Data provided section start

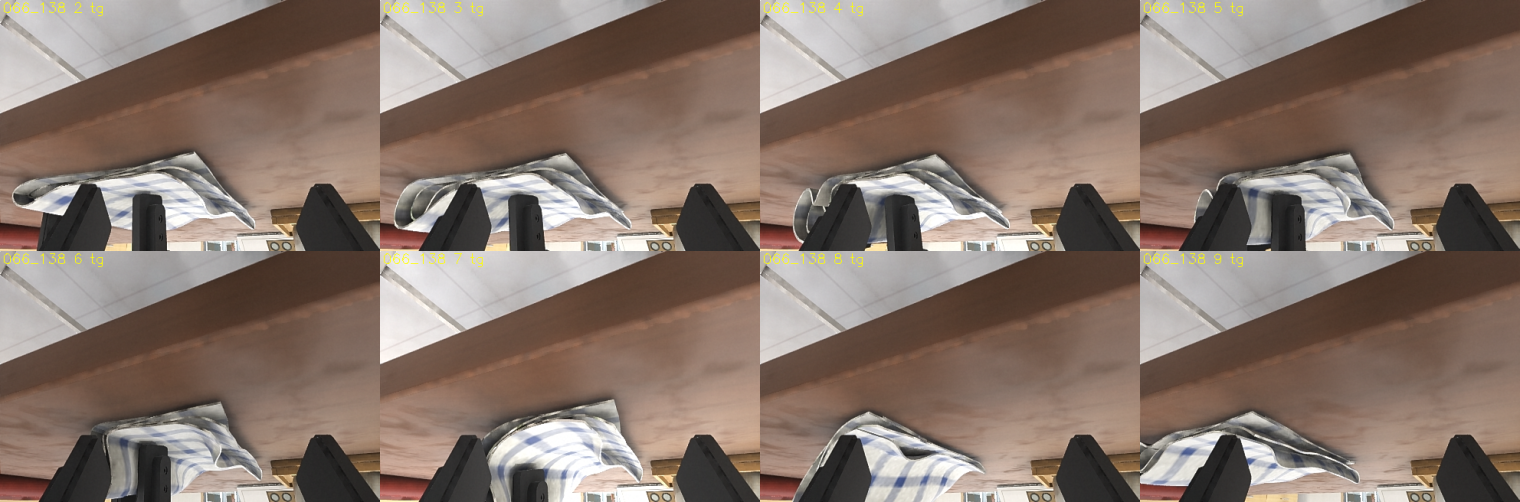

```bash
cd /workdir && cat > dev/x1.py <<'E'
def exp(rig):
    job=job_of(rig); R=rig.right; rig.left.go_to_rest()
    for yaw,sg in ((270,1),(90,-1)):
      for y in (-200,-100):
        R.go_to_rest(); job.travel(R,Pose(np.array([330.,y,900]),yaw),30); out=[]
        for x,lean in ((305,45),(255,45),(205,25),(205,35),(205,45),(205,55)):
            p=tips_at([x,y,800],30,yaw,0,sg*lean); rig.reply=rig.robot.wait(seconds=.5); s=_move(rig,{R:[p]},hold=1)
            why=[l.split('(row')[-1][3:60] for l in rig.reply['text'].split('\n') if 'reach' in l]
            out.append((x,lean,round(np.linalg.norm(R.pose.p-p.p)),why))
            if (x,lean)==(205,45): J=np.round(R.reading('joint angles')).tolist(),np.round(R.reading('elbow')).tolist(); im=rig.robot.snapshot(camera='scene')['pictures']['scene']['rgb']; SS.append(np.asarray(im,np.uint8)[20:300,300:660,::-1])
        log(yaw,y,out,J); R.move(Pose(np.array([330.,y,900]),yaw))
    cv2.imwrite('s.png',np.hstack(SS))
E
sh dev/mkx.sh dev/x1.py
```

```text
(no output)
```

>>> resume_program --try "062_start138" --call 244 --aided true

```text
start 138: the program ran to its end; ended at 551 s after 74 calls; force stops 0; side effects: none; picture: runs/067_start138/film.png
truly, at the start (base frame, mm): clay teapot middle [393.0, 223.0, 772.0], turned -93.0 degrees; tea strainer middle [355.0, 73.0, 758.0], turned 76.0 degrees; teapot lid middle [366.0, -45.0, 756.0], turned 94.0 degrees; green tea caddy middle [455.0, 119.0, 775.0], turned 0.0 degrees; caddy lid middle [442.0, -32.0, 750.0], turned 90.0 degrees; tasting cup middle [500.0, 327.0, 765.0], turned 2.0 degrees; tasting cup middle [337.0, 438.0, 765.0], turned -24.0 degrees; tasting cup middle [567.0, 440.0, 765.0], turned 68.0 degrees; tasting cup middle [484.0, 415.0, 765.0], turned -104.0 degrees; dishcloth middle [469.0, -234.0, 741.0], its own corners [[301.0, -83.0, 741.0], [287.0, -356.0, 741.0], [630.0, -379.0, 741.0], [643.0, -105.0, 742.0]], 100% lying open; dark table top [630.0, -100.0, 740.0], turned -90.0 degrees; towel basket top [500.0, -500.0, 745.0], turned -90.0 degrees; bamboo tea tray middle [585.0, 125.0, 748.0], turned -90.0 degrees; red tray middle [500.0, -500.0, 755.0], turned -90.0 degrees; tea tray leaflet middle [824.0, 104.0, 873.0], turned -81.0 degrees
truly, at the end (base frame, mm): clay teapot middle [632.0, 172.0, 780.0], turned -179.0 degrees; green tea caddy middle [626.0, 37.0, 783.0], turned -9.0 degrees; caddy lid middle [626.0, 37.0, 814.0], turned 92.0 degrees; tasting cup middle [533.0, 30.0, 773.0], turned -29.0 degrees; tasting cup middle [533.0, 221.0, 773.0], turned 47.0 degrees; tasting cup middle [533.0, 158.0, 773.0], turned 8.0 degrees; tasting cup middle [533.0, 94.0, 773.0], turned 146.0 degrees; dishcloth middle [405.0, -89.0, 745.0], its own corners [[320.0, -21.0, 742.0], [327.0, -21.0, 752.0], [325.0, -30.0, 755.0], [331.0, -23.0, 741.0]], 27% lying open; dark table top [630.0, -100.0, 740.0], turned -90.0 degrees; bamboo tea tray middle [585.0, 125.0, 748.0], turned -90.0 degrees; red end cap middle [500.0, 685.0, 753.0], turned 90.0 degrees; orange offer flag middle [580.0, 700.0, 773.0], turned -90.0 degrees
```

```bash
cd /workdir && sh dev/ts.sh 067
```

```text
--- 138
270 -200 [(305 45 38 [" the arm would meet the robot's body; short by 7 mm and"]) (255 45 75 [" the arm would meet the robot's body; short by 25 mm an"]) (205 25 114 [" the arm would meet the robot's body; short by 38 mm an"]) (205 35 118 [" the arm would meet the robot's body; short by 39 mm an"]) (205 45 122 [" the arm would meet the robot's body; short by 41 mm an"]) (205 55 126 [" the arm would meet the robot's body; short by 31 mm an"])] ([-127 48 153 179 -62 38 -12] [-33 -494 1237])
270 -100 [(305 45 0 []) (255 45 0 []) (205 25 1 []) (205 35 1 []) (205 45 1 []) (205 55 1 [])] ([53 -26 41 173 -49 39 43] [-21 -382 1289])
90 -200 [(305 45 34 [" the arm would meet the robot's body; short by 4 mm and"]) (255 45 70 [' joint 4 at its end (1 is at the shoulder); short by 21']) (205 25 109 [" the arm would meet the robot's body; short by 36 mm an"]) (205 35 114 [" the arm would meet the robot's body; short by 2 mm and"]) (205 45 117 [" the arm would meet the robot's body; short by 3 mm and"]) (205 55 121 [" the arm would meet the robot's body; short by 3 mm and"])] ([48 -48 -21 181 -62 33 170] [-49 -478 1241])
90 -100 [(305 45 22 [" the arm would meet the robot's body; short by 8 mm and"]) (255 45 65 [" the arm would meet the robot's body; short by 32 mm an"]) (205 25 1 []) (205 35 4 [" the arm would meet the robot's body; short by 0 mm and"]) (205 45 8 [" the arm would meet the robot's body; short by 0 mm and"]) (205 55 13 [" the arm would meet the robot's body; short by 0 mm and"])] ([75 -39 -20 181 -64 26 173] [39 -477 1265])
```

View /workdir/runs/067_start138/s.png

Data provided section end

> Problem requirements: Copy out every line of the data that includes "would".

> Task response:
270 -200 [(305 45 38 [" the arm would meet the robot's body; short by 7 mm and"]) (255 45 75 [" the arm would meet the robot's body; short by 25 mm an"]) (205 25 114 [" the arm would meet the robot's body; short by 38 mm an"]) (205 35 118 [" the arm would meet the robot's body; short by 39 mm an"]) (205 45 122 [" the arm would meet the robot's body; short by 41 mm an"]) (205 55 126 [" the arm would meet the robot's body; short by 31 mm an"])] ([-127 48 153 179 -62 38 -12] [-33 -494 1237])
90 -200 [(305 45 34 [" the arm would meet the robot's body; short by 4 mm and"]) (255 45 70 [' joint 4 at its end (1 is at the shoulder); short by 21']) (205 25 109 [" the arm would meet the robot's body; short by 36 mm an"]) (205 35 114 [" the arm would meet the robot's body; short by 2 mm and"]) (205 45 117 [" the arm would meet the robot's body; short by 3 mm and"]) (205 55 121 [" the arm would meet the robot's body; short by 3 mm and"])] ([48 -48 -21 181 -62 33 170] [-49 -478 1241])
90 -100 [(305 45 22 [" the arm would meet the robot's body; short by 8 mm and"]) (255 45 65 [" the arm would meet the robot's body; short by 32 mm an"]) (205 25 1 []) (205 35 4 [" the arm would meet the robot's body; short by 0 mm and"]) (205 45 8 [" the arm would meet the robot's body; short by 0 mm and"]) (205 55 13 [" the arm would meet the robot's body; short by 0 mm and"])] ([75 -39 -20 181 -64 26 173] [39 -477 1265])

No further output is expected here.